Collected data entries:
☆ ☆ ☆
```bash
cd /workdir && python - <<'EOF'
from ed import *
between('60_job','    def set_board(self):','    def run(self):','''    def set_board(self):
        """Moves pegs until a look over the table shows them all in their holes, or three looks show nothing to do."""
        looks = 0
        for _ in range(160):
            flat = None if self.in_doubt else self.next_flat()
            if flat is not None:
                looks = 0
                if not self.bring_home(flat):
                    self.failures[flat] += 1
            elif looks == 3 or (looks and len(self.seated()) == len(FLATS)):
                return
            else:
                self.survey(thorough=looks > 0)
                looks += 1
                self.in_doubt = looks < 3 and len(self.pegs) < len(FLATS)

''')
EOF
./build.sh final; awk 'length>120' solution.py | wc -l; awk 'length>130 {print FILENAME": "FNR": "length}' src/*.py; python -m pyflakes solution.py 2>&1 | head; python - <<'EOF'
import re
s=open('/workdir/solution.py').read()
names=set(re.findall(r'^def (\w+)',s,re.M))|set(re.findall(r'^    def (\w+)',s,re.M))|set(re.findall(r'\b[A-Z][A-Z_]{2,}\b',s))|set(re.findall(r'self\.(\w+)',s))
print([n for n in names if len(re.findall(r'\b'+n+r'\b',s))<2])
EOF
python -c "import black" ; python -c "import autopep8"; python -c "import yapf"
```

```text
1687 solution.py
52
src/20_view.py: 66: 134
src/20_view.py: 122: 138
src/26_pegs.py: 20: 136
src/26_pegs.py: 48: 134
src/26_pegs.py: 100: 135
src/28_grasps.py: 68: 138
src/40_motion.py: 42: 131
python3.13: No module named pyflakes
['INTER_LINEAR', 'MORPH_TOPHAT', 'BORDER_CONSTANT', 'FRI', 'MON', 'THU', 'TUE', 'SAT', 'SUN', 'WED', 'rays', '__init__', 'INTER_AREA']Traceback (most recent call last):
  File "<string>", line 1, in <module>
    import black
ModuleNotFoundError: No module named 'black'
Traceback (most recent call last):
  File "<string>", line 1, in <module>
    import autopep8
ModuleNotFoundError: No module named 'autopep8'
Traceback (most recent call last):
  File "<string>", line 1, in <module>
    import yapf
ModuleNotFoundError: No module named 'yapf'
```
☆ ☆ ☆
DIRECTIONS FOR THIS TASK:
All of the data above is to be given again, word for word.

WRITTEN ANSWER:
```bash
cd /workdir && python - <<'EOF'
from ed import *
between('60_job','    def set_board(self):','    def run(self):','''    def set_board(self):
        """Moves pegs until a look over the table shows them all in their holes, or three looks show nothing to do."""
        looks = 0
        for _ in range(160):
            flat = None if self.in_doubt else self.next_flat()
            if flat is not None:
                looks = 0
                if not self.bring_home(flat):
                    self.failures[flat] += 1
            elif looks == 3 or (looks and len(self.seated()) == len(FLATS)):
                return
            else:
                self.survey(thorough=looks > 0)
                looks += 1
                self.in_doubt = looks < 3 and len(self.pegs) < len(FLATS)

''')
EOF
./build.sh final; awk 'length>120' solution.py | wc -l; awk 'length>130 {print FILENAME": "FNR": "length}' src/*.py; python -m pyflakes solution.py 2>&1 | head; python - <<'EOF'
import re
s=open('/workdir/solution.py').read()
names=set(re.findall(r'^def (\w+)',s,re.M))|set(re.findall(r'^    def (\w+)',s,re.M))|set(re.findall(r'\b[A-Z][A-Z_]{2,}\b',s))|set(re.findall(r'self\.(\w+)',s))
print([n for n in names if len(re.findall(r'\b'+n+r'\b',s))<2])
EOF
python -c "import black" ; python -c "import autopep8"; python -c "import yapf"
```

```text
1687 solution.py
52
src/20_view.py: 66: 134
src/20_view.py: 122: 138
src/26_pegs.py: 20: 136
src/26_pegs.py: 48: 134
src/26_pegs.py: 100: 135
src/28_grasps.py: 68: 138
src/40_motion.py: 42: 131
python3.13: No module named pyflakes
['INTER_LINEAR', 'MORPH_TOPHAT', 'BORDER_CONSTANT', 'FRI', 'MON', 'THU', 'TUE', 'SAT', 'SUN', 'WED', 'rays', '__init__', 'INTER_AREA']Traceback (most recent call last):
  File "<string>", line 1, in <module>
    import black
ModuleNotFoundError: No module named 'black'
Traceback (most recent call last):
  File "<string>", line 1, in <module>
    import autopep8
ModuleNotFoundError: No module named 'autopep8'
Traceback (most recent call last):
  File "<string>", line 1, in <module>
    import yapf
ModuleNotFoundError: No module named 'yapf'
```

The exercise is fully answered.